Das Mail im Wortlaut: Lieber Herbert, nach Rücksprache mit HLH hier die beiden E-Mail von zwei infizierten Personen. Sie geben an im Flugzeug von München nach Island infiziert worden zu sein. Das wäre für eine Allfällige Presseausendung der Abt. Öff. wichtig. Damit hätten wir Ischgl vorerst aus dem Schussfeld.“

"Wahrscheinlich viele Krankheitsfälle"

Am 7. März wird dann der inzwischen berühmte Barkeeper des Kitzloch in Ischgl als erster Fall direkt im Ort positiv getestet. Après-Ski-Partys gelten heute als der Inbegriff von Super-Spreader-Events. Die Einschätzung des Tiroler Landessanitätsdirektion vom 8. März verwunderte allerdings bereits in den damaligen Anfängen der Pandemie in Österreich.

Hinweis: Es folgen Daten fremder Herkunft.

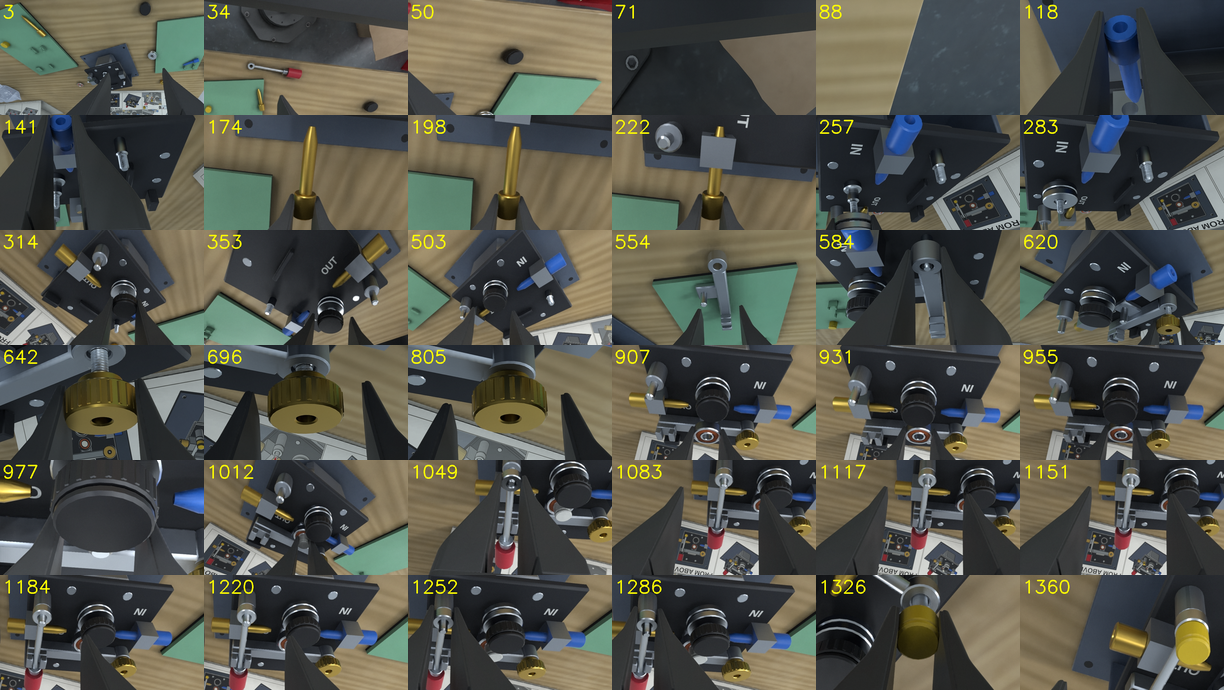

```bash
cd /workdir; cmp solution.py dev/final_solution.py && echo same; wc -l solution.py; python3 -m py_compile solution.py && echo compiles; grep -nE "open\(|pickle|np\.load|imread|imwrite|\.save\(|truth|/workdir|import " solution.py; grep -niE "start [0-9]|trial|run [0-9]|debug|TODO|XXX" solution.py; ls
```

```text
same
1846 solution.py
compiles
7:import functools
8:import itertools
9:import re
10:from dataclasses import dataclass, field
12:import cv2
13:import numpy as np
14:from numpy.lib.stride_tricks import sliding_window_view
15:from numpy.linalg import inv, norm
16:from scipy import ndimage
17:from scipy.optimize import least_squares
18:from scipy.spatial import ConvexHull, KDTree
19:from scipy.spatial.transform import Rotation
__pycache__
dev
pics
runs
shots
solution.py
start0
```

"Eine Übertragung des Coronavirus auf Gäste der Bar ist aus medizinischer Sicht eher unwahrscheinlich", hieß es damals. Am selben Tag soll jedoch bereits eine Mitarbeiterin der Landessanitätsdirektion laut Protokoll des Tiroler Krisenstabes berichtet haben, dass zehn der 14 positiv getesteten Isländer Ende Februar im "Kitzloch" waren.

Das Fazit der Mitarbeiterin laut Profil und ZiB2: "Wahrscheinlich viele Krankheitsfälle zu erwarten in Zusammenhang mit der Bar."